BDD fordert mehr Lohn für Kaufhausdetektive

Die Wirtschaftskrise hat auch den Detektiven zu schaffen gemacht. Im vergangen Jahr mussten die Mitglieder des Bundes deutscher Detektive (BDD) Umsatzeinbußen von bis zu zehn Prozent hinnehmen. Zusätzlich leiden viele der Unternehmen nach wie vor unter den Überwachungsskandalen, die eine ganze Branche in Verruf gebracht haben. Bis zu 60 Prozent weniger Aufträge von Geschäftsleuten, die Verdachtsmomente gegen ihre Beschäftigten haben – zum Beispiel bei notorischem Krankfeiern –, sind die Folge. Diese Themen standen am Wochenende im Mittelpunkt der 60. Jahrestagung des BDD in Berlin.

3.000 Privatermittler bzw. 150 Detekteien sind im Bund deutscher Detektive organisiert. Die meisten Aufträge erhalten sie aus der Wirtschaft. Sie machen rund 80 Prozent der Arbeit aus.
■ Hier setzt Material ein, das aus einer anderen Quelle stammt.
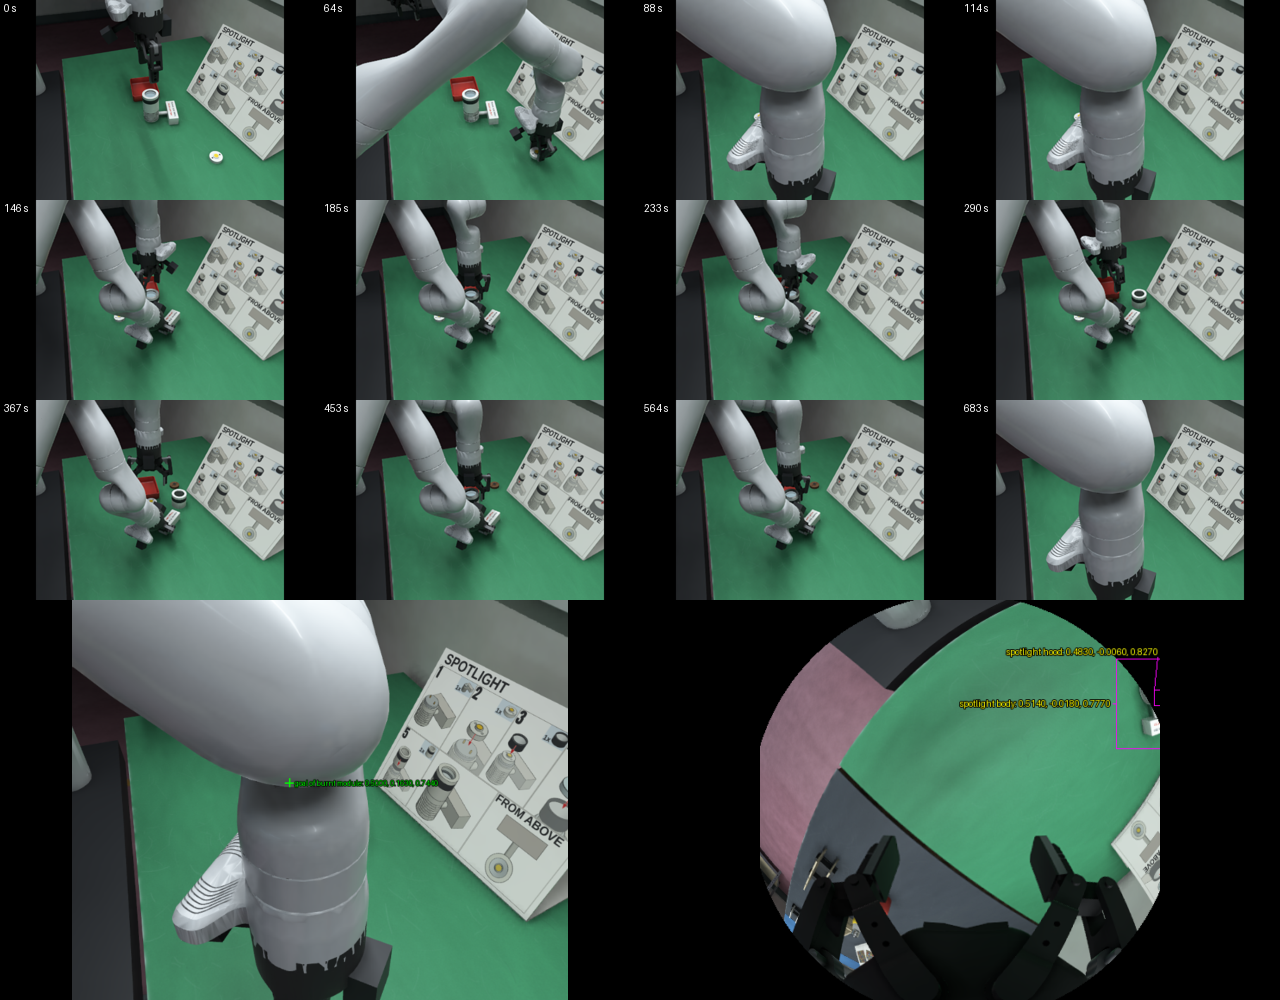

Hinzu kommen private Auftraggeber, bei denen es um Untreue, Erbschaften, Unterhalte, Sorgerecht und immer öfter um Stalking geht. Zukünftig werden auch Kaufhausdetektive, die Möglichkeit haben, dem BDD beizutreten. Darauf haben sich die Mitglieder verständigt. Hintergrund sind die Skandale der vergangenen Zeit, bei denen häufig Kaufhausdetektive im Spiel waren. Sie sollen jetzt besser ausgebildet werden.

Dazu hat der Verband eigene Richtlinien erarbeitet, die auch ethische Standards umfassen. Darüber hinaus fordert der BDD eine bessere Bezahlung für Ladendetektive. Der Geschäftsführer des Verbandes, Hans Sturhan, betonte im Rahmen der Versammlung, mit den aktuellen Tariflöhnen seien keine gut ausgebildete Kaufhausdetektive zu haben. Nötig sei eine Lohnerhöhung um 30 bis 50 Prozent. Der BDD setzt damit seine Qualitätsoffensive weiter fort und weitet sie aus. Das wichtigste Ziel lautet unverändert, dass klare und gesetzlich verankerte Regeln für den Detektiv-Beruf aufgestellt werden.